Reality & Illusion, part 4: Bach, Dead and Reborn

I love the music of Johann Sebastian Bach. On my list of greatest composers of all time, he shares first place with Wolfgang Amadeus Mozart.

When I was 14 I heard the late Pierre Fournier, a great French cellist, at a concert in my hometown. He played César Franck’s sonata for cello and piano (originally composed for violin and piano) and Bach’s Sixth Suite (originally composed for the five-string violoncello piccolo da spalla), among other pieces. The morning after his recital I decided to become a professional musician. Subsequently I heard him in two other live performances, one in New York and one in London. I collected some of his recordings, including his Bach Suites.

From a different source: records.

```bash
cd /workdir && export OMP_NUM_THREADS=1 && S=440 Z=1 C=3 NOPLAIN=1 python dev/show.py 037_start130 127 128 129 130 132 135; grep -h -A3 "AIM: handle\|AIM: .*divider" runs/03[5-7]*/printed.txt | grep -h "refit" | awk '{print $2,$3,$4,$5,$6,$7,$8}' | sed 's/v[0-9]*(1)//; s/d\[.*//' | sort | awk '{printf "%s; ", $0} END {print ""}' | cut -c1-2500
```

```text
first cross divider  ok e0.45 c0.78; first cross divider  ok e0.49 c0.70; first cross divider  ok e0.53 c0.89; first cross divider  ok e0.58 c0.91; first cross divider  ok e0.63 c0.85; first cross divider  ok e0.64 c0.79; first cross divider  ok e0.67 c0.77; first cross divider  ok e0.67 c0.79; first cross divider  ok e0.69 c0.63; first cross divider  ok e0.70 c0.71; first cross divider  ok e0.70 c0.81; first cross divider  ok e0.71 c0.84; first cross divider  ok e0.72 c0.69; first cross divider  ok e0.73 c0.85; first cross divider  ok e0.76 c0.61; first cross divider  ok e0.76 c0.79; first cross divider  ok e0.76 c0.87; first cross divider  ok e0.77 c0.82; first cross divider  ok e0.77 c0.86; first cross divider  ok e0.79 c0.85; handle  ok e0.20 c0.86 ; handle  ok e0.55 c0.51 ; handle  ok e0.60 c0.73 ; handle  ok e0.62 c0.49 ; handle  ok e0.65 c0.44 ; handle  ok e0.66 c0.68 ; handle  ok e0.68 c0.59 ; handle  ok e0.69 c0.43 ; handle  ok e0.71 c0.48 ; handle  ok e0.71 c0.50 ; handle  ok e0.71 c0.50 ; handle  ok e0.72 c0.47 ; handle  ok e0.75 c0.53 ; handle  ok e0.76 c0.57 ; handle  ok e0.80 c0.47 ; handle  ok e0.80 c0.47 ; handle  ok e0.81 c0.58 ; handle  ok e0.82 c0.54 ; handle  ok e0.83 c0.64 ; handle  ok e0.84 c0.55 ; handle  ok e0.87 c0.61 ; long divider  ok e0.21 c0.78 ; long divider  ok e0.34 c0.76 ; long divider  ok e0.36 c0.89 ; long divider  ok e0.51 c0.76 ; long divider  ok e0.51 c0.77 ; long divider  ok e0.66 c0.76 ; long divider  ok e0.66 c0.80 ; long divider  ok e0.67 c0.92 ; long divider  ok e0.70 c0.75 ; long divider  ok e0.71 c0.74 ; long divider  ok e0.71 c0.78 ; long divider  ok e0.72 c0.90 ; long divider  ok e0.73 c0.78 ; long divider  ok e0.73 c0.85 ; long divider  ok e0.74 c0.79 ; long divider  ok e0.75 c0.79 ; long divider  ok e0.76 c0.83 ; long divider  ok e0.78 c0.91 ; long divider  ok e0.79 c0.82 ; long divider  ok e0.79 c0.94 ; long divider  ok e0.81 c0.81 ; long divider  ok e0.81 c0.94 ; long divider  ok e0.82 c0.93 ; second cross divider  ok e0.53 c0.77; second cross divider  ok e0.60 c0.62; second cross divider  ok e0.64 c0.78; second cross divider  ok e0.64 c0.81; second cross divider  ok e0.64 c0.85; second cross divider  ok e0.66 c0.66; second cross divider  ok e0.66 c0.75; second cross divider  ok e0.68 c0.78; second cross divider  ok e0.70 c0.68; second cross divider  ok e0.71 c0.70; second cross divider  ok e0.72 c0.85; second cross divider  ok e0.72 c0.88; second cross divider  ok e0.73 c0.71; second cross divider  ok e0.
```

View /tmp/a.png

Here's Fournier in action. 

I heard Janos Starker play the Fifth Suite in São Paulo. I heard Anner Bijlsma play several suites in a single program in New York. I heard Maurice Gendron play the Second Suite in London. (As it happens, I also took master classes with these three great cellists; I played for them and received their feedback, though not on Bach’s Suites.) I heard plenty of cellists of my own generation play movements and whole suites. My LP collection of old included the complete Casals set, the Fournier set, and the Fifth Suite played by Aldo Parisot, with whom I studied for two years in grad school. My CD collection includes two period-performance sets, one of which played wholly on the violoncello da spalla.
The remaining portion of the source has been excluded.